Blind obedience the church of God has long ago exploded as too servile for Christians spirits. This would be more servile than selling men's bodies in the market as slaves, which Christianity abhors."
--Jeremiah Burroughs, The Excellency of a Gracious Spirit, p. 84. (SDG 1995)
 
I don’t know how he’s expecting the response. On Twitter? It doesn’t seem that Bradley is callIng for papers. Taking the questions seriously is difficult in this circumstance. I would be curious as to what religion in 1650 did much criticism of slavery?
 
Okay; I understand. This is the sort that insist Dabney is in hell for his sins despite his faith in Christ. I'm glad the Lord is judge.
Chris, I'm surprised you haven't heard of him.

M.Div from Covenant Theological Seminary

Ph.D from Westminster Theological Seminary.

Prominent Woke voice, etc.


https://www.dranthonybradley.com/about/
Also, I'm pretty sure he was ordained PCA. He's at Redeemer as "theologian in residence."
 
Ph.D from Westminster Theological Seminary.
How astonishing. WTS was founded by White Men. Further Daryl Hart in his insightful work on Machen (one of the founders of WTS) argues that Machen was a Segregationist who opposed the admission of black students to Princeton. I guess he held the same views when WTS was founded. So Dr Bradley does his PhD at a seminary that is NOT woke? :)
 
Westminster Confession 26 is actually at odds with Jim Crow segregation in the church, but that point is probably inconvenient for those who do not wish to attend churches with too many white people in membership and who want racially segregated minority churches.
 
Galatians 5:15 But if ye bite and devour one another, take heed that ye be not consumed one of another.
 
I wrestled through this not long ago and the reality is that you can't find a person that isn't stained with sin. Do you think the presupposition from the posters on twitter is that Edwards mistreated slaves, or was his statement in regards to actually owning slaves? If its the latter you can't forget Paul returning the runaway slave Oneisumus to Philemon. We don't actually know what happened to Oneisumus but by the way Paul worded his letter he was requesting his release. The bible never reveals his fate.

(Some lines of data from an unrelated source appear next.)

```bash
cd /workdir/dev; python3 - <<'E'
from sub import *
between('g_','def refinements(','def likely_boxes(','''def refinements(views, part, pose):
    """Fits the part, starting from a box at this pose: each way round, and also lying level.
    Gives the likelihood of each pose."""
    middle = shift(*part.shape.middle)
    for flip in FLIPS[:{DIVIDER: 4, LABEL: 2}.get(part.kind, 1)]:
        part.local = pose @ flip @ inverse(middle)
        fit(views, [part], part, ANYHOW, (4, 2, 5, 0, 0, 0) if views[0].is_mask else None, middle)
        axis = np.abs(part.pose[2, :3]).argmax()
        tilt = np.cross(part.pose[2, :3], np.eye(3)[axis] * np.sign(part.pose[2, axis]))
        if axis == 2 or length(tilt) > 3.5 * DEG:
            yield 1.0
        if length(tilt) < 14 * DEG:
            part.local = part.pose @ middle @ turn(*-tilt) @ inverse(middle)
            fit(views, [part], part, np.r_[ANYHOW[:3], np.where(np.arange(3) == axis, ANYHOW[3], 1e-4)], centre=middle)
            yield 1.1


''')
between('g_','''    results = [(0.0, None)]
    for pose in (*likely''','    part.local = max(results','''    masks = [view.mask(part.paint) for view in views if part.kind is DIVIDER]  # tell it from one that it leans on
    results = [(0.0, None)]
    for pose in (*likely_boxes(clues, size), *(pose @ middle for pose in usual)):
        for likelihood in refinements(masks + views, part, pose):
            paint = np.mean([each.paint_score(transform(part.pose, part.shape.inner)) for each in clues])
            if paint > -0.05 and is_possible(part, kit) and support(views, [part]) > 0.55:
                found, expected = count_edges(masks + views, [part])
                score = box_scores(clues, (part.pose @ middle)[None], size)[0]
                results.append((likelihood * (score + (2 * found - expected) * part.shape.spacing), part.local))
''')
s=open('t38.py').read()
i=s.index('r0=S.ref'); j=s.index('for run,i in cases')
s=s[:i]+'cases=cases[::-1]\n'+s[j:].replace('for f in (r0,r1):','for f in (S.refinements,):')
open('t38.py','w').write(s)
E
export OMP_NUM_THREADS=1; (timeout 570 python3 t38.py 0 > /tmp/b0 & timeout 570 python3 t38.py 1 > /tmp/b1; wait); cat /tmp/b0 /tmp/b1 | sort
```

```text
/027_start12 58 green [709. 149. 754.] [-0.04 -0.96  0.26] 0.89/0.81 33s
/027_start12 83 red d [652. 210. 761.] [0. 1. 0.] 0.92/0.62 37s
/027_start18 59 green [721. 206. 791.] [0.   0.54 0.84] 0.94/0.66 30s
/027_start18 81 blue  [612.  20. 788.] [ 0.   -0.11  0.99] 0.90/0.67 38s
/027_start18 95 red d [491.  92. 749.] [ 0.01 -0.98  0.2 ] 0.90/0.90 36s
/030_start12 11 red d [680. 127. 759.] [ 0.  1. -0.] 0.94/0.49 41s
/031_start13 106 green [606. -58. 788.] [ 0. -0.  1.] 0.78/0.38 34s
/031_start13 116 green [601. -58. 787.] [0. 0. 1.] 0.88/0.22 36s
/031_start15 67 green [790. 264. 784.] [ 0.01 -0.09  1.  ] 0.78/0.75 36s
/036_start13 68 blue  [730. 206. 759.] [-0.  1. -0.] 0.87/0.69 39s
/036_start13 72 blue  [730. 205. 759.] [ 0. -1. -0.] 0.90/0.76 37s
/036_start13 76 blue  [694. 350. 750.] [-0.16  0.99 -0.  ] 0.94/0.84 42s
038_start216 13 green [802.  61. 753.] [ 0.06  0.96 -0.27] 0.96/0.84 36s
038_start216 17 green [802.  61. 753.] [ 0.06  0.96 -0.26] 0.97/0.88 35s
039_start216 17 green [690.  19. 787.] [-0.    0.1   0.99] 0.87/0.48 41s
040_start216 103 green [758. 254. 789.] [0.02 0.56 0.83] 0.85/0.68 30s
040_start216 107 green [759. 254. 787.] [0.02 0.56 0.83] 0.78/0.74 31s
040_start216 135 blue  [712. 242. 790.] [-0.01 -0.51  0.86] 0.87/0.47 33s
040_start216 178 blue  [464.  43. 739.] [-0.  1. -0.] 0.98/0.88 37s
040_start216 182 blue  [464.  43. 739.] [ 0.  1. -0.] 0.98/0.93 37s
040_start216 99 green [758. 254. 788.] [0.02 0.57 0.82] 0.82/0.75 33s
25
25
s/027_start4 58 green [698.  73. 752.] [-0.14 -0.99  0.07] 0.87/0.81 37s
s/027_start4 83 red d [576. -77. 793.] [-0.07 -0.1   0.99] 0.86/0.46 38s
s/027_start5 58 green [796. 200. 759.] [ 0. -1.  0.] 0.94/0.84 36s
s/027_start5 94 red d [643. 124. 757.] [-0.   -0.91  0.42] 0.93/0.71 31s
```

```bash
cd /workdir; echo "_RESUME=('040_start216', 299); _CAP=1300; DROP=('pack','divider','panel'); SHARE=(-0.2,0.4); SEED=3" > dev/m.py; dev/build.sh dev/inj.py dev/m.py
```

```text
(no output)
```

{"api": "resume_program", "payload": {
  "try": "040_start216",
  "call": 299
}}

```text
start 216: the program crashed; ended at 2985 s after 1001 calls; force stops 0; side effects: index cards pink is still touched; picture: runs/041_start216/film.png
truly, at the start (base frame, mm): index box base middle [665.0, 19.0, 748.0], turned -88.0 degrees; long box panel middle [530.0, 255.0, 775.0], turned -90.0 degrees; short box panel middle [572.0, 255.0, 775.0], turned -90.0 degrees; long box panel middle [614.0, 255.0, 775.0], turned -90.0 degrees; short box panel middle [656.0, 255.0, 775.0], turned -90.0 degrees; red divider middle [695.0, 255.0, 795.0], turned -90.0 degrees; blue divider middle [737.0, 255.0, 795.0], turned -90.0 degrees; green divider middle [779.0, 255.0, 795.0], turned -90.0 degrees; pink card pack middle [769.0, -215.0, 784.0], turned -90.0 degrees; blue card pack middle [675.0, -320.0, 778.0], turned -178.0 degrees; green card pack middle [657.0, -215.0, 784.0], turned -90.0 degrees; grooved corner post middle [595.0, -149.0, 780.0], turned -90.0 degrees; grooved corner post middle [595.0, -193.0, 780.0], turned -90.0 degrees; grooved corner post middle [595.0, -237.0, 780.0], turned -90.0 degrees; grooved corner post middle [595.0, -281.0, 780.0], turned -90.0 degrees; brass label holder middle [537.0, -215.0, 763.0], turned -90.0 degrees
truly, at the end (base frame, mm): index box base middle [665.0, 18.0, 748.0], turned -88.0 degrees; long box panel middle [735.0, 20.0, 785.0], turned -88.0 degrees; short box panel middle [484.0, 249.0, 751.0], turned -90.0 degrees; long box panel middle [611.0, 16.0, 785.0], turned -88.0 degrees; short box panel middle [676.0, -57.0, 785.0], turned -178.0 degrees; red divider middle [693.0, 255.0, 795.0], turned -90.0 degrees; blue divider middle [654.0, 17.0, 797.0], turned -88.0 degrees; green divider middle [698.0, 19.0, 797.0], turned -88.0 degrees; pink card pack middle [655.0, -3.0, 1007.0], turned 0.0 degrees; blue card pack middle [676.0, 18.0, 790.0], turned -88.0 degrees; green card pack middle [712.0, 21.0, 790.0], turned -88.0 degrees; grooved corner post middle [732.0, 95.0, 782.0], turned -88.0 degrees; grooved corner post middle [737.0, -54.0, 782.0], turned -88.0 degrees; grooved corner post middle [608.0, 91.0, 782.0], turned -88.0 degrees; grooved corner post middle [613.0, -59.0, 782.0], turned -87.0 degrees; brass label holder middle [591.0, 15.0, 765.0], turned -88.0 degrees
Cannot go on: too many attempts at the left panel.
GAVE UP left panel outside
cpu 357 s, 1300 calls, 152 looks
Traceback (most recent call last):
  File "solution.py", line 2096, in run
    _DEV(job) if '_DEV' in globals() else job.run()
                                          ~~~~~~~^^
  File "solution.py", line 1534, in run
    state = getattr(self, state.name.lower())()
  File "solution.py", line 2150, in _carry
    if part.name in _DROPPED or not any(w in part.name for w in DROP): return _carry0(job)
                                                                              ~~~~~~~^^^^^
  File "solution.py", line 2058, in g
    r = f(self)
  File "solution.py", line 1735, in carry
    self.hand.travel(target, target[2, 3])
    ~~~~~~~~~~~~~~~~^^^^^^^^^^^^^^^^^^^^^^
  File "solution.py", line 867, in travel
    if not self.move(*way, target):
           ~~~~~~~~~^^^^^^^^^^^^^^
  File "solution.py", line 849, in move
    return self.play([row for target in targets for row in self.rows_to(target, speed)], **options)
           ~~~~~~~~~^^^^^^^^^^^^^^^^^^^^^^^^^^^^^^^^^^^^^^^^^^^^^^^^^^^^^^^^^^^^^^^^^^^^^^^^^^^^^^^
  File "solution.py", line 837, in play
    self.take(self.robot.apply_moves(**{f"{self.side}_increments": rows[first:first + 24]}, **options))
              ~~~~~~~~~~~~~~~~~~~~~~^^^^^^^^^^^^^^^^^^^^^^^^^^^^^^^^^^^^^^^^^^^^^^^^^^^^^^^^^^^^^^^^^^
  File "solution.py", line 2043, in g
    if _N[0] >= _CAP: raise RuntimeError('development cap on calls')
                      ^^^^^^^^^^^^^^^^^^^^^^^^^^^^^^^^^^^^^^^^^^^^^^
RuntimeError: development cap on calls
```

In regards the former, I am not aware of evidence that Edwards actually mistreated the slaves. Either way the era was a difficult era to live. For example, would it be moral to use my hard earned money to buy a slave with the goal to free them, or do I voice my concerns to the government allowing a man/woman to be separated and sent to a ruthless owner? If you fast forward 150 years into the future you may hear Christians judging us for things they believe are sinful. They bought clothing that was made in sweat shops that were made by enslaved children, or by Adults under extreme poverty. ect..

I found the following podcasts that explains the great lengths the RPCNA church went through to support black men and women during that era. Here is the link to the lecture series. https://www.theaquilareport.com/can...-copeland-on-the-rpcnas-anti-slavery-history/
 
...the reality is that you can't find a person that isn't stained with sin.

The problem is that those, like Bradley, who have apostatized to the Woke religion view such a statement as an equivalent to saying, "All lives matter." There is no reasoning with a Wokist.
 
I still wager to fine any more than a handful, if that, of men of any color anywhere in the world in 1650 who would hold views stated the way Wokists wish they were.

Maybe some Quakers did? I dunno.
 
The problem is that those, like Bradley, who have apostatized to the Woke religion view such a statement as an equivalent to saying, "All lives matter." There is no reasoning with a Wokist.

I agree that you can't reason with the woke folks. Not everybody walking around with BLM posters is woke. They can be reasoned with.
 
Sure, except those who have a platform, like Twitter.
Bret Weinstein has talked about that. Often with Woke, if you can get a person to talk to you one on one often you can seem to get somewhere. Sadly the go back to social media or back to borg Woke collective and the SJW programming is reloaded.